На глазах девчонок показались слезы, они затараторили, почему-то шепотом, наперебой: «Мы больше не будем», «Простите, пожалуйста»…
Крот усмехнулся:
– Или в колонию, или ремня хорошего… – Повернулся к двери, замкнул на шпингалет, одним движением вытянул из брюк ремешок и рявкнул: – А ну, снимайте трусы! Живо!
Перепуганные девочки покорно спустили трусы, стали, как он велел, наклонившись, задрали юбчонки. Парень стегал их по попкам, чувствуя невероятное возбуждение, свободной рукой поглаживая себя через брюки, пока все его тело не сотрясла судорога удовольствия…
Он опустил руку с ремнем. Одна из девчонок, красная как маков цвет, натягивая трусики, попросила тихо, опустив глаза, смаргивая слезинки:
– Пожалуйста, не говорите никому… Мы больше не будем… Честное пионерское.
Что-то почудилось Кротову в ее голосе…
– Под салютом? – хрипло переспросил он. Девочка подняла глаза, он увидел ее взгляд, выдавил сквозь зубы: – А я еще не закончил ваше перевоспитание. – Помедлил, добавил: – Завтра после школы будете ждать возле старой котельной. Поняли?! И попробуйте не прийти!
Отомкнул дверь раздевалки, девчонки стремглав унеслись по коридору. Но он знал: назавтра они придут. И они пришли…

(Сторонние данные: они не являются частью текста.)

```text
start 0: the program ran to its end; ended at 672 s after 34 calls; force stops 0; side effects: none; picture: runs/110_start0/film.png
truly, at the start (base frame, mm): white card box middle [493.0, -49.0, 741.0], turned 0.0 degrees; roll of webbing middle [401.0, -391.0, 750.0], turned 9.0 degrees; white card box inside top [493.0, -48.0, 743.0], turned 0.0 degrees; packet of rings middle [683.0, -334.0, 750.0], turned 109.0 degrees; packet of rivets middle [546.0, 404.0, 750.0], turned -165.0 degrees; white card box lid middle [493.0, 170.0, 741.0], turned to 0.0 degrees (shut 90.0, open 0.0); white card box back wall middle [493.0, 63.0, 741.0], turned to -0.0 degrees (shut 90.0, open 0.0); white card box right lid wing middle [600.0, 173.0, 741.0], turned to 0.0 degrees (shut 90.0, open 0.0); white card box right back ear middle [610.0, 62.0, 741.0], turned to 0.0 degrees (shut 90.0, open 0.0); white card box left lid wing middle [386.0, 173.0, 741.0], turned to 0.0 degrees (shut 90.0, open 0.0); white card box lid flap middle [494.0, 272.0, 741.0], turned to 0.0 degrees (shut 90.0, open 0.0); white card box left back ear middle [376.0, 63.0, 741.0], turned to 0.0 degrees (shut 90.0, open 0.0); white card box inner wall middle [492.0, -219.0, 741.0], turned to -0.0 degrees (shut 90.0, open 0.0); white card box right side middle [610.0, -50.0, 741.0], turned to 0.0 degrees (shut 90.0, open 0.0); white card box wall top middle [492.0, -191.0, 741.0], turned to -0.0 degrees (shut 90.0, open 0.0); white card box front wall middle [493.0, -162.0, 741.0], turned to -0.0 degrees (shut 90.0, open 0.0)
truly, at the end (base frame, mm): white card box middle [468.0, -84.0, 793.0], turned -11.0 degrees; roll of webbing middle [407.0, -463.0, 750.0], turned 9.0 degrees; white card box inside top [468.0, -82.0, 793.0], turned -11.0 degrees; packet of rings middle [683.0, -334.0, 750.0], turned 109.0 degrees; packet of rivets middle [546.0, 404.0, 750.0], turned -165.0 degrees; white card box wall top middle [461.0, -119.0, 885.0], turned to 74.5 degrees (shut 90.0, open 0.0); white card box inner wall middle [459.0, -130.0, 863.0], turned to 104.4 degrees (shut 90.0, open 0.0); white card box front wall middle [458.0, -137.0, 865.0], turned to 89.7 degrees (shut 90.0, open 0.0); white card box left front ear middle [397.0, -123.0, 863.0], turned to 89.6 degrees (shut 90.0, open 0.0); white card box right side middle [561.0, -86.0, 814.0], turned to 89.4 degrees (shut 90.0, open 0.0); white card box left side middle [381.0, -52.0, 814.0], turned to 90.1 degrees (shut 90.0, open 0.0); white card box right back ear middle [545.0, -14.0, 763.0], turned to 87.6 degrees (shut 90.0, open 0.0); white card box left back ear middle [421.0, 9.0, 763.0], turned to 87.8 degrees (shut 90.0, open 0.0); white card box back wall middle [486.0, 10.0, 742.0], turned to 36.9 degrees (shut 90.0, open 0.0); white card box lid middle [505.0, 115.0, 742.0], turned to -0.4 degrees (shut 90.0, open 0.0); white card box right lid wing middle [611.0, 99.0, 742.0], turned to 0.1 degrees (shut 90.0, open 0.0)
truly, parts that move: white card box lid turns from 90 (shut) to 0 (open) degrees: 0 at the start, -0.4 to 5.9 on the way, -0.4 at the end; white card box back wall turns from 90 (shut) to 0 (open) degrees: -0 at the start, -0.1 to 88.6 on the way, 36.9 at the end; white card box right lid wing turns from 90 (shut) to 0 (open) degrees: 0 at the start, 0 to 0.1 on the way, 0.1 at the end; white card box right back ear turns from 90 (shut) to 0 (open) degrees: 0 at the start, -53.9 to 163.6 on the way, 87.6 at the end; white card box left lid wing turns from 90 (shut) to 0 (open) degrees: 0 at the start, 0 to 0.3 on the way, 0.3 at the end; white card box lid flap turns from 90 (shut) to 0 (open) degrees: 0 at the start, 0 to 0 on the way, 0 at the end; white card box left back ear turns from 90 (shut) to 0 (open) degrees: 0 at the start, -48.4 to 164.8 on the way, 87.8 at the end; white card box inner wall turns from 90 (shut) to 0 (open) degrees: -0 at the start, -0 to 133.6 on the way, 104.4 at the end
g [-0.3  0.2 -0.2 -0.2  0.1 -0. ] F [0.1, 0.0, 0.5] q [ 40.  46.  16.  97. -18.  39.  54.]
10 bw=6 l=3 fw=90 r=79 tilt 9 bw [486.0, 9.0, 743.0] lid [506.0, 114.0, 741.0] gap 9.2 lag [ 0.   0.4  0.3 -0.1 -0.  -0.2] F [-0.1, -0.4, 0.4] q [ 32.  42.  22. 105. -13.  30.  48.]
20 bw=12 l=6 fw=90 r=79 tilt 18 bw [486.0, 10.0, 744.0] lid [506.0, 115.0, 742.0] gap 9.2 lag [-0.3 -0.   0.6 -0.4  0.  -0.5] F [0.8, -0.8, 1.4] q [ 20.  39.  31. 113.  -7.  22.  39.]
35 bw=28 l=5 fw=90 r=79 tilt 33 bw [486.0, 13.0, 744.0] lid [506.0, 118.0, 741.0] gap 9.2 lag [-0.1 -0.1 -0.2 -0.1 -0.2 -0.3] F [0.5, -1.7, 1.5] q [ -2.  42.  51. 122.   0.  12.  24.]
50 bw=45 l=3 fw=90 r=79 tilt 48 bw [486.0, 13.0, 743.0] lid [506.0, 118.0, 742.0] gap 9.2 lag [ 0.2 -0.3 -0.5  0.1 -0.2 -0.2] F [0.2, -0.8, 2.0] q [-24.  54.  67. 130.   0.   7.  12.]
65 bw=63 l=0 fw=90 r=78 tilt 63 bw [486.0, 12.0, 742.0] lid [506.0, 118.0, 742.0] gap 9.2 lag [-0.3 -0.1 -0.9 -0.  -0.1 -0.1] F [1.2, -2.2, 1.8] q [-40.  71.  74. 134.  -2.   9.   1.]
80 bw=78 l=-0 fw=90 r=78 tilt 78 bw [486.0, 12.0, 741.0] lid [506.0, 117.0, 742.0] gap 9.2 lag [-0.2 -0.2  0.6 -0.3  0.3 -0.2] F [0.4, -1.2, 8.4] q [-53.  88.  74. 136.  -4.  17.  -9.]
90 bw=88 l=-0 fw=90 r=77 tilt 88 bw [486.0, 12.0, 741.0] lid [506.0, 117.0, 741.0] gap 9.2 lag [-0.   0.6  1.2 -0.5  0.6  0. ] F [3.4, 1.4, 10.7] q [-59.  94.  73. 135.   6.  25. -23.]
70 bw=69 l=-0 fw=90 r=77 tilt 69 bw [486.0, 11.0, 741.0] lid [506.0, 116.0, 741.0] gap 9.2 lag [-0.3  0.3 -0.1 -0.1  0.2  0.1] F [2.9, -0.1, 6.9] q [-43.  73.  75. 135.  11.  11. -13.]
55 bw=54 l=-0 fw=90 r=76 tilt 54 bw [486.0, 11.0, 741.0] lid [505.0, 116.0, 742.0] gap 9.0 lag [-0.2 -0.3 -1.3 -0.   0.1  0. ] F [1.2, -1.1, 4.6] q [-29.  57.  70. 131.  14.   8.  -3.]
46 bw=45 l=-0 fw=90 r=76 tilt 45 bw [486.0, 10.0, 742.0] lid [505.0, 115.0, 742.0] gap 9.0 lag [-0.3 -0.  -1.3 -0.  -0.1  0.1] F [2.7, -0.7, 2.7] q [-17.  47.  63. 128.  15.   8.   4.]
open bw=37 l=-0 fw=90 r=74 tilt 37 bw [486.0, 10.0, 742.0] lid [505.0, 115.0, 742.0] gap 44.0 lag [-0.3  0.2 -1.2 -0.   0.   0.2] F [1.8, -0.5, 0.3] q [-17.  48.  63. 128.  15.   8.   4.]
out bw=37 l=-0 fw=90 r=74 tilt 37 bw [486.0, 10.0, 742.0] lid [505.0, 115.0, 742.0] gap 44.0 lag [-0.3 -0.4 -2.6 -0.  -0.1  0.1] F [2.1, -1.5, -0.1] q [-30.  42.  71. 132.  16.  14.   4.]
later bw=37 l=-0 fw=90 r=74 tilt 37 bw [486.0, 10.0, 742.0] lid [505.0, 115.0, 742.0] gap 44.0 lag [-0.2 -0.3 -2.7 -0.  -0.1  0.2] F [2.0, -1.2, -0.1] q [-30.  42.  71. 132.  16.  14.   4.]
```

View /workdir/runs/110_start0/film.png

…Эти походы в заброшенную котельную с Сашей и Таей – так звали подружек – продолжались все лето. Они сами начали придумывать игры: в рабовладельца и рабынь; в «доктора», когда одна из девочек была «врачом», другая «медсестрой», а раздеваться должен был он; в «злого немца» и «пионерок», которые от-казывались снимать галстуки и вынуждены были под предлогом обыска и в наказание за ослушание снимать все остальное… Повторяли и первую игру – в строгого «дядю» и попавшихся на воровстве девочек… Только теперь имитацией порки дело не ограничивалось…

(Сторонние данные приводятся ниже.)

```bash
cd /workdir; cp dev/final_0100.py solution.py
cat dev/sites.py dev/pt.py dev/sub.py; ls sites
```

Идиллия закончилась через три месяца, в начале нового учебного года: старый пердун-военрук выследил их в котельной и поймал «с поличным».
История стала известна всей школе; вот тогда-то объявился пьяный отчим одной из пацанок, оказавшейся, кстати, в свои одиннадцать лет не целкой, и в порыве «благородного отеческого негодования», а на самом деле – из ревности, избил Кротова так, что переломанный нос заживал потом полгода…
Девчонок перевели в другие школы; сам Кротов, закончив восьмой с грехом пополам, ушел в ПТУ, а через год – подсел, и надолго: стопарил в запущенном скверике близ железной дороги девок-пэтэушниц из соседнего швейного, угрожая перочинным ножом, отбирал побрякушки – редко у кого золотые – и насиловал… Кому рассказать – и грабил-то он только для того, чтобы больше завести себя, потому как иначе общаться с девками ему было пресно и скучно.